Texas gets most of its power from natural gas, but is actively working to build a substantial wind infrastructure.

by asdf on Fri Jan 23rd, 2009 at 06:54:03 PM EST
[ Parent ]
My May 2008 article on wind power was written after I attended a conference on supply problems in the industry, so you'll find a lot of details there. Also, follow some of the links. Basically, the U.S. is able to produce just over half the content of a large wind turbine. There are two critical areas: gearboxes, which are self-destructing after just 4 or 5 years, instead of the design life of 20 to 25 years; and transformers, which must all be imported into the U.S. as there is no domestic producer. As of May 2008, there were an amazing number of new production facilities being planned for the U.S., especially in Iowa and Minnesota, which are close to the wind-rich central plains.

Can the U.S. achieve 20% wind energy by 2030?
http://www.dailykos.com/story/2008/5/14/17722/3424/955/515691

by NBBooks on Thu Jan 22nd, 2009 at 11:01:34 PM EST
[ Parent ]
There's some potential political logic to that.  The wind industry, at least as far as I understand it (not a whole helluva lot, admittedly), impacts a lot of states that we don't have Dems in.  Texas and Oklahoma, to take two obvious examples.  So I think the wind power can be used to gain broader support for the bill.

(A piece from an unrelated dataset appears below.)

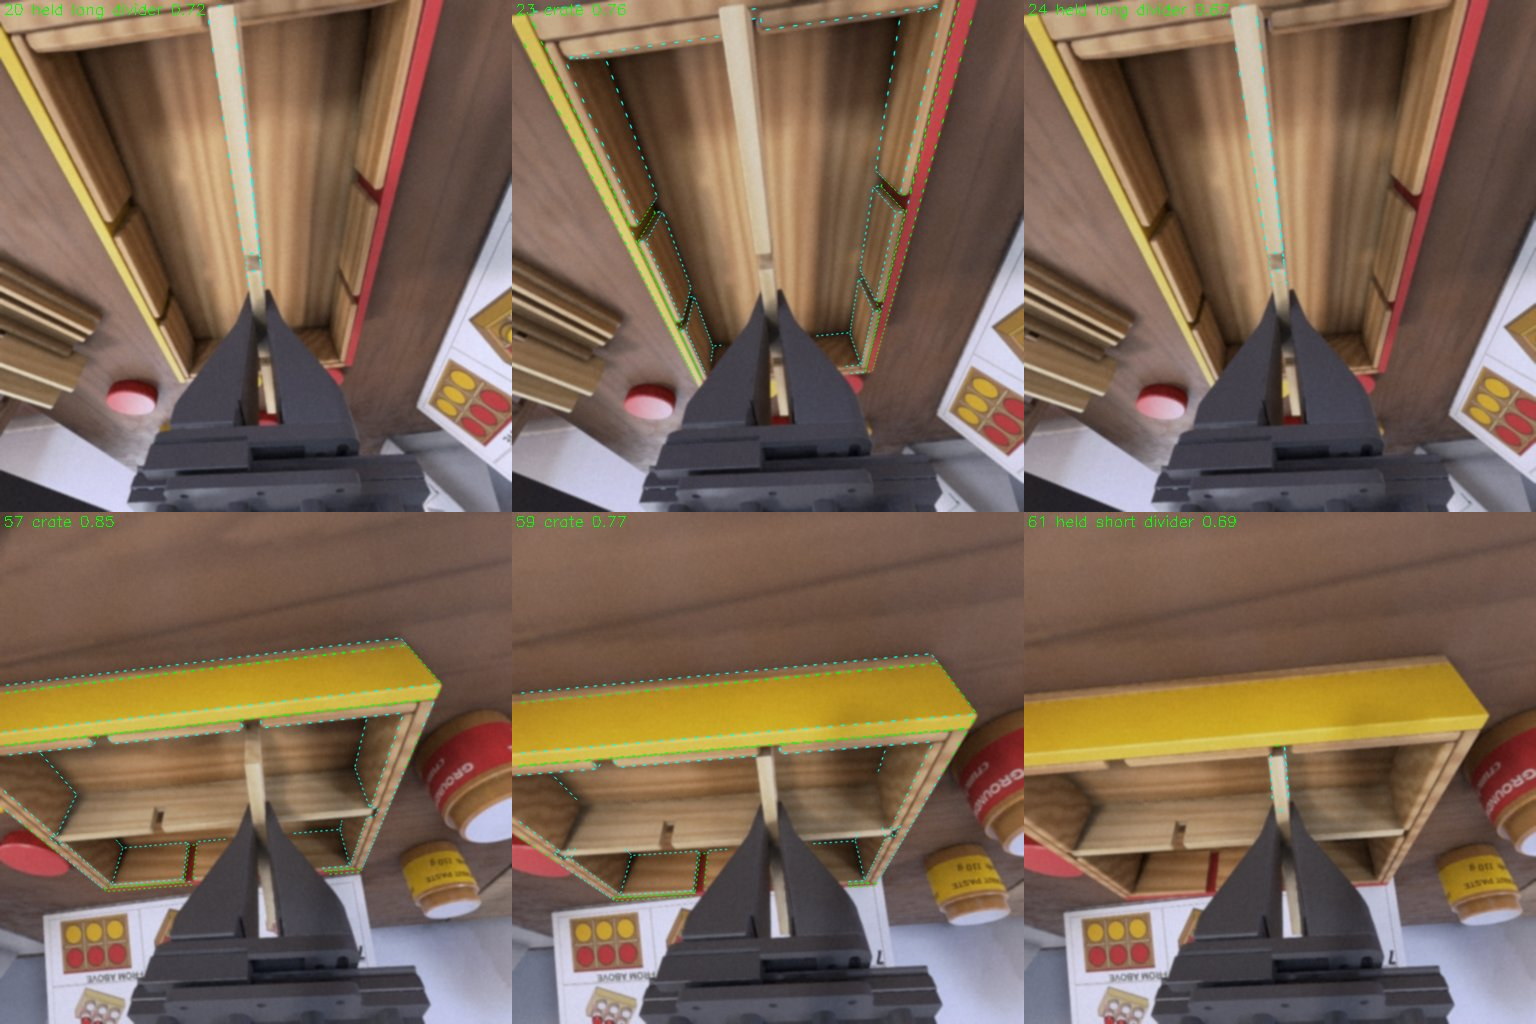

Be nice to America. Or we'll bring democracy to your country.
by Drew J Jones (pedobear@pennstatefootball.com) on Wed Jan 21st, 2009 at 08:42:43 PM EST
[ Parent ]
... and even NW Iowa, which is part of the Dakotas wind resource, is a generally Republican part of the state.

I've been accused of being a Marxist, yet while Harpo's my favourite, it's Groucho I'm always quoting. Odd, that.
by BruceMcF (agila61 at netscape dot net) on Wed Jan 21st, 2009 at 10:18:37 PM EST
[ Parent ]
For transmission projects through Texas, Oklahoma and Kansas as well as for wind farm projects in the Texas and Oklahoma panhandles as well as in western Kansas this is a perfect opportunity to build a coalition by providing Republicans representing those areas with a way to bring home the bacon by supporting wind projects.  The money to build the farms and the transportation infrastructure would have to be spent in their states and districts.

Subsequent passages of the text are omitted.